АНТУАН: Ах, монсиньор! Почему вы просите меня совершить такую ужасную вещь! Ведь вы знаете, я предан вам и сделаю все, что бы вы ни приказали. Умоляю вас в последний раз – не возлагайте на меня этой обязанности.
КНЯЗЬ ФЕРДИНАНД: Ну-ну, дитя, ведь ты ничего не теряешь от этой маленькой операции: напротив, даже приобретаешь. Как я уже говорил, ты обеспечен на всю жизнь.
АНТУАН (разрывая банкноты и бросая золото на пол). Неужели вы думаете, что мне нужны деньги? Это вы думаете? Я вам не мадам де ла Вальер.
КНЯЗЬ ФЕРДИНАНД (раздельно): Что ж, дорогой, произвести хорошее впечатление под конец, конечно, неплохо: (приковывая его взглядом) однако ты сделаешь, как я сказал.
(Молчание. АНТУАН стоит не шевелясь, глядя на КНЯЗЯ).

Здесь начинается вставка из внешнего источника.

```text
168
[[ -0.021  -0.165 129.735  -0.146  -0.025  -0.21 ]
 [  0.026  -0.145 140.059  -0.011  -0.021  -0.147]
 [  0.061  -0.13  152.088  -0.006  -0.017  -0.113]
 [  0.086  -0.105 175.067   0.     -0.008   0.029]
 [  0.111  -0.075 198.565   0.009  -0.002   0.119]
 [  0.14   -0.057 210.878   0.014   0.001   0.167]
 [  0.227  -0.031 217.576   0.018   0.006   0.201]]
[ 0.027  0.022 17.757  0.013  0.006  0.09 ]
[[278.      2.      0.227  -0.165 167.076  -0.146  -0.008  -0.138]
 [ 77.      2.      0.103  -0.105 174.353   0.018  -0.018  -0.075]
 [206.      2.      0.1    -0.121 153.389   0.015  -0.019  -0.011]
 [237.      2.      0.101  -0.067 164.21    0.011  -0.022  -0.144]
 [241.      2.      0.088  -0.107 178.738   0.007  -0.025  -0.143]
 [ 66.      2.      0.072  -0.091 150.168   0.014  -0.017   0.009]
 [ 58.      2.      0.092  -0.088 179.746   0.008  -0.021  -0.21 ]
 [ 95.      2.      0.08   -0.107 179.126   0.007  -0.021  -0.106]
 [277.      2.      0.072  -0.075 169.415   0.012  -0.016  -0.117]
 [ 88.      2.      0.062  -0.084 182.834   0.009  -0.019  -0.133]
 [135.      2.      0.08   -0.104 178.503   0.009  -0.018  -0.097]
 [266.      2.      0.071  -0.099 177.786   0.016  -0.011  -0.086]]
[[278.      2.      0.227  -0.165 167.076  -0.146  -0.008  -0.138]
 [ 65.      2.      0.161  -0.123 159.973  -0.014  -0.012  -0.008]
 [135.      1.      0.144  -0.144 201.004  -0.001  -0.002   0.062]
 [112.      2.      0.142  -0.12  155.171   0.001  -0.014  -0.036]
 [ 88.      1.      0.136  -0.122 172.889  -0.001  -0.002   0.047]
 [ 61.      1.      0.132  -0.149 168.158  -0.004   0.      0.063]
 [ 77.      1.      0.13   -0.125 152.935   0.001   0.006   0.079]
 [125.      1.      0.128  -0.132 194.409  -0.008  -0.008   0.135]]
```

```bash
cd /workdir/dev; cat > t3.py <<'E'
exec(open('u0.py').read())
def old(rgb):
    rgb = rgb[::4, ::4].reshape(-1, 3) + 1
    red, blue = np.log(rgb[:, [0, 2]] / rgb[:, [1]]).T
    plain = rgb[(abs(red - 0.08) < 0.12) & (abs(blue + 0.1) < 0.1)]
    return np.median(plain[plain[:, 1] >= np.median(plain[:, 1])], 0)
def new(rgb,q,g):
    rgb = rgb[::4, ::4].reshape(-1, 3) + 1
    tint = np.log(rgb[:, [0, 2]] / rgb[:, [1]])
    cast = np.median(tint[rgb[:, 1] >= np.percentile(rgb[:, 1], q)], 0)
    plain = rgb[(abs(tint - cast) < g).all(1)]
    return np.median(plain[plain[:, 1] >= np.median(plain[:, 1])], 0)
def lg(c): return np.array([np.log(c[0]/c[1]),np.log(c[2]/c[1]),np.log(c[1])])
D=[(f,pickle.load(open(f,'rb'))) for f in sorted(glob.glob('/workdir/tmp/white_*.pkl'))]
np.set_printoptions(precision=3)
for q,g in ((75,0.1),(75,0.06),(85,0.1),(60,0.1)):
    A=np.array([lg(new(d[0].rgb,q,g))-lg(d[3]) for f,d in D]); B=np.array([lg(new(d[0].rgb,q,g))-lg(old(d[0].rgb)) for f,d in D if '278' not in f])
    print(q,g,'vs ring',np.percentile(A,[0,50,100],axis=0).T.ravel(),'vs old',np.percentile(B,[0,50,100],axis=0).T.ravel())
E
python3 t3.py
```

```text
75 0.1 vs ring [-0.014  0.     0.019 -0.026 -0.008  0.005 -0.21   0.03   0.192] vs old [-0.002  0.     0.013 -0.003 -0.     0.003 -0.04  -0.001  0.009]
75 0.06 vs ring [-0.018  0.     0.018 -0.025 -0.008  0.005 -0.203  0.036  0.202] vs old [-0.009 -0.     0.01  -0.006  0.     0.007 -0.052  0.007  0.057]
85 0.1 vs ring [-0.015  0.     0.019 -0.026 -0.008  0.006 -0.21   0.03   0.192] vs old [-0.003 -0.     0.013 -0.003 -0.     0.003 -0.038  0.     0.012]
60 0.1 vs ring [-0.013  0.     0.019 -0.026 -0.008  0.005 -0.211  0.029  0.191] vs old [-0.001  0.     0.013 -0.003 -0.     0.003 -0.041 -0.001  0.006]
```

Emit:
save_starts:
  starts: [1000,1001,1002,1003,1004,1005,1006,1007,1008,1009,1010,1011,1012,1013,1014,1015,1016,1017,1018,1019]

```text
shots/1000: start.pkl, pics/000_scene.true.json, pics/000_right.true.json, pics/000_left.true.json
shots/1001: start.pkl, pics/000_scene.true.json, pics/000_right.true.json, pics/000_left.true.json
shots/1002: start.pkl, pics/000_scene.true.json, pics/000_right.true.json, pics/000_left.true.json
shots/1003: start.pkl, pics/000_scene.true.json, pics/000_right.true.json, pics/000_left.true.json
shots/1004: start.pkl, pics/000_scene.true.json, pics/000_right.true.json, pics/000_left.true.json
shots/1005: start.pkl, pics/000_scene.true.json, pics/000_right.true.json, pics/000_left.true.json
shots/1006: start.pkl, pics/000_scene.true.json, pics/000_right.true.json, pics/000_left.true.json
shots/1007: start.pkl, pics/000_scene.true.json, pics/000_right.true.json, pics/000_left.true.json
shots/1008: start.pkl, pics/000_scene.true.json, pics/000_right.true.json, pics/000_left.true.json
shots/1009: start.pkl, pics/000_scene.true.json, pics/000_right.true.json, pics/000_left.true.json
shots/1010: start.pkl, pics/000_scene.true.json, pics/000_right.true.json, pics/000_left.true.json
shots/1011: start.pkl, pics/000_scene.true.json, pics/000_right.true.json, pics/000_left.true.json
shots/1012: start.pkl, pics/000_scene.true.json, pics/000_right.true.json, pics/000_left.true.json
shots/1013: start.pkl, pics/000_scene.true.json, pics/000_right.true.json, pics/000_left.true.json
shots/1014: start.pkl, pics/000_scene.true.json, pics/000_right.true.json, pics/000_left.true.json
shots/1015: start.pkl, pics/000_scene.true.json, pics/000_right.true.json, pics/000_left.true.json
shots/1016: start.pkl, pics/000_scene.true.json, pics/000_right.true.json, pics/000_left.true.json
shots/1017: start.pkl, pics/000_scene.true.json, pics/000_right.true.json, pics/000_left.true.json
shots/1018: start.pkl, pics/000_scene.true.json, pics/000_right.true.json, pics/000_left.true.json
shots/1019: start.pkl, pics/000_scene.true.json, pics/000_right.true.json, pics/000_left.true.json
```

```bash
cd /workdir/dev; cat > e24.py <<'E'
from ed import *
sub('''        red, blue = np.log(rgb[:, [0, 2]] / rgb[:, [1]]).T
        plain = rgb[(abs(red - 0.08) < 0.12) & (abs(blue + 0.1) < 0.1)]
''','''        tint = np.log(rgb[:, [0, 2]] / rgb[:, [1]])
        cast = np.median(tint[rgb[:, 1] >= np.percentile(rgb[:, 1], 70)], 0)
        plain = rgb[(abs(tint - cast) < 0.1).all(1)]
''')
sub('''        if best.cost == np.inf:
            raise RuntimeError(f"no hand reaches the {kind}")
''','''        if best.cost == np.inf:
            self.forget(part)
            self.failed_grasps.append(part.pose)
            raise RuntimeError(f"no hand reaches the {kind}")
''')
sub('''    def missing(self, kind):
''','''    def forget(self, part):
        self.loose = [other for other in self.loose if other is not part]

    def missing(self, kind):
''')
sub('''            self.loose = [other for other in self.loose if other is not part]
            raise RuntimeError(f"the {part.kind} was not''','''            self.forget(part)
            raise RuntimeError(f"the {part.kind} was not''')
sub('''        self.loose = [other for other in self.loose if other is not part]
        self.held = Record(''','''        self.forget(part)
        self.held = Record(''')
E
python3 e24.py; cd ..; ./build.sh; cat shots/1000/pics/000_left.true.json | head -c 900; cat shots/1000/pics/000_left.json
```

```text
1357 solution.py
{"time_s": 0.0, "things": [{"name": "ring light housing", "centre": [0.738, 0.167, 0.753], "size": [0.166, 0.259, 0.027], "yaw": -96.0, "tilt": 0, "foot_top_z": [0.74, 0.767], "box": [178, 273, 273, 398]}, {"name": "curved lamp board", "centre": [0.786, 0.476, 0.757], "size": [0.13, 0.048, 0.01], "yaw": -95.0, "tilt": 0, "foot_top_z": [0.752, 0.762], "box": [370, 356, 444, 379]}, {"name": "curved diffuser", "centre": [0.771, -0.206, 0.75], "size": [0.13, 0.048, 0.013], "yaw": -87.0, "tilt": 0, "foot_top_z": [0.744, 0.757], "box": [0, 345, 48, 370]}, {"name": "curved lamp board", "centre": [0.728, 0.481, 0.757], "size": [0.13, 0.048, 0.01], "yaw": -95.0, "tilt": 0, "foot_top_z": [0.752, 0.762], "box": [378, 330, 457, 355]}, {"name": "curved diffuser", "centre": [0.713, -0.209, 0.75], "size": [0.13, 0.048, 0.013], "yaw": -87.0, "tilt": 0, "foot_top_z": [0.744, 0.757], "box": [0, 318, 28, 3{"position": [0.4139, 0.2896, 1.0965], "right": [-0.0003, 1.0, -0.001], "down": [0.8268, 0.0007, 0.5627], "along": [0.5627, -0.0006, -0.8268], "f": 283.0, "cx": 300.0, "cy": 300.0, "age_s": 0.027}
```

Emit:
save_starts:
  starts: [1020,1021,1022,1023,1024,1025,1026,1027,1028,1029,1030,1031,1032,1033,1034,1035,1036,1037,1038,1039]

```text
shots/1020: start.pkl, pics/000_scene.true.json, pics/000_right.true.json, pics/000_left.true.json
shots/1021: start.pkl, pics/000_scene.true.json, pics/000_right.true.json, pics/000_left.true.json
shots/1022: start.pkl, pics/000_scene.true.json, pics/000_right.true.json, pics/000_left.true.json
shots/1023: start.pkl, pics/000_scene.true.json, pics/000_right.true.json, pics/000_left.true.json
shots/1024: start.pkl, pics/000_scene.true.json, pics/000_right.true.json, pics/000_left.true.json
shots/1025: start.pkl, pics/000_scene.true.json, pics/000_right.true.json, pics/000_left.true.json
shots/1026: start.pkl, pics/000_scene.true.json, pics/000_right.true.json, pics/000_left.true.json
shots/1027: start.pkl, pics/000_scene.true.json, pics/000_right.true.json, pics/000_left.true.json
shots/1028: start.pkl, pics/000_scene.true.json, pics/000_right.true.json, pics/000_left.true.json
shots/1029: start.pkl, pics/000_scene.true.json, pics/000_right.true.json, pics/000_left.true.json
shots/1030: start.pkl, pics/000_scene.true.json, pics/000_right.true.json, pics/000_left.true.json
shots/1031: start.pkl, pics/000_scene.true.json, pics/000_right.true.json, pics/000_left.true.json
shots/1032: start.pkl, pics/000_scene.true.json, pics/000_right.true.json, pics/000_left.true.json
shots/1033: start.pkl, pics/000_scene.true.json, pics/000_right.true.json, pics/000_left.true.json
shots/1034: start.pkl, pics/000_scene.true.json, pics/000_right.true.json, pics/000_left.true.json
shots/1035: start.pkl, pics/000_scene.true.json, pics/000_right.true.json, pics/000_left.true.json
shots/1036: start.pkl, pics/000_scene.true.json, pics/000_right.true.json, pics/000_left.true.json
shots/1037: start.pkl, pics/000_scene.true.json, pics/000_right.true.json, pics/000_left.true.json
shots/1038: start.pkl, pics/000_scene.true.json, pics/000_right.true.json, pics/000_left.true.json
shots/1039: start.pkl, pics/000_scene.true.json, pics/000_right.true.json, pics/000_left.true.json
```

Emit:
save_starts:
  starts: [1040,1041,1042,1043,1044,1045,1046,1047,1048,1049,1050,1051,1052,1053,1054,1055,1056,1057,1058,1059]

АНТУАН (выговаривает тихим голосом): Да… я сделаю, как вы сказали.
КНЯЗЬ ФЕРДИНАНД: Антуан, подойди! Попрощайся хотя бы: почему ты смотришь так страшно? (Торопливо – рядом слышны голоса). Бери все, все, что я имею, но попрощайся со мной! (Голоса раздаются ближе: КНЯЗЬ ФЕРДИНАНД страстно целует его – и затем холодно): Иди и проведи дам сюда.
(Входят ГРАФИНЯ ШТЕРН и ЛЮСИЛЬ)
ГРАФИНЯ ШТЕРН (входя, в сторону): Думаю, на этот раз я точно обошла мадам де ла Вальер. Она считает себя привлекательной; но не такой, как моя дочь, и князя наверняка потянет на новенькое – он ведь никогда ее не видел. Так что, как ни крути, это то же самое. Что Люсиль, что я, – не играет роли. В любом случае, я снова одержу верх.
(АНТУАН выходит, бросив долгий взгляд на КНЯЗЯ, который не смотрит на него).
Кажется, князь, вы еще не знакомы с моей дочерью; надеюсь, с моей стороны не будет чересчур смело представить ее вам?
ЛЮСИЛЬ (краснея): Мама сказала, что я могла бы, и я подумала, что… (смешивается).
КНЯЗЬ ФЕРДИНАНД: Напротив, мадемуазель, я счастлив нашему знакомству. Вы выглядите почти так же молодо, как ваша мать, – и почти так же красивы.
ГРАФИНЯ ШТЕРН: Право, князь, вы чересчур саркастичны!
КНЯЗЬ ФЕРДИНАНД (страдальчески восклицает): Я никогда не позволяю себе быть саркастичным! (В сторону). Бедное дитя, неужто и ей суждено стать жертвой всесожжения?
(Входит АНТУАН).
АНТУАН (резко): Мадам Изольда де ла Вальер.
КНЯЗЬ ФЕРДИНАНД: Моя дорогая Изольда, как к лицу вам это белое бархатное платье! С этим золотым поясом и восхитительным бирюзовым ожерельем на шее.
МАДАМ ДЕ ЛА ВАЛЬЕР: Я так рада, что вам понравилось мое платье, сир: и я думаю, что мне удалось раздобыть для этой бирюзы, вашего подарка, очень милую оправу.
КНЯЗЬ ФЕРДИНАНД (задумчиво): Так это я подарил вам это ожерелье? Не помню.